Translation of Chinglish
Nowadays it is widely accepted that in 50 years China will be the greatest economic and military strength in the world. What is already clear is that China is the “world’s factory” and, although there may be doubts as to the quality of the products manufactured in China, it is a well-know fact that the majority of the big European and American brands manufacture in China. Nobody would question the quality of a latest generation iPhone or of the Nike trainers worn by top-level athletes. However, the fact remains that marketing is of little value to a large number of Chinese manufacturing companies, who focus their efforts on the competitiveness of their products in terms of price and features. And it works out very well for them.
Índice de contenidos
Index of contents
Index du contenu
- What is Chinglish?
- Characteristics of Chinglish
- Why is it a problem translating from Chinglish?
- The Chinese government against bad translations
- Solutions for the translation of Chinglish
- The future of Chinglish
The purchase of Chinese products by European importers for their sale in Europe is a successful business model that is adopted by thousands of European companies. The evolution of Chinese imports from 2006 to 2016 can be seen in the graphic below.
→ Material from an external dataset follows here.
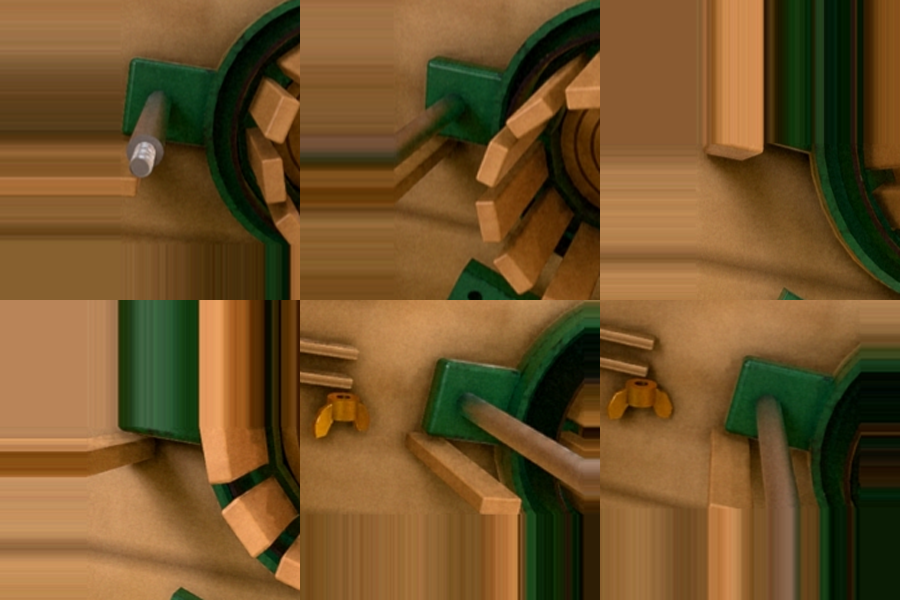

It can be observed that Chinese imports have grown by 76% in the past 10 years, from 195,816 million euros in 2006 to 344,911 million in 2016. Everything suggests that this trend will continue to grow in the years to come.
Source: European Commission, Directorate-General for Trade
In 10 years, Chinese imports have grown by 76%, from 195,816 million euros in 2006 to 344,911 million in 2016.
If you’re asking what all this has to do with a blog about Chinglish translation, I’ll say it loud and clear: “Everything”. One of the problems faced by European importers of Chinese products is the bad quality of the available translations of product instructions and user manuals. After all, the added value of a professional translation is an intangible value, as is the design of a logo or a brochure.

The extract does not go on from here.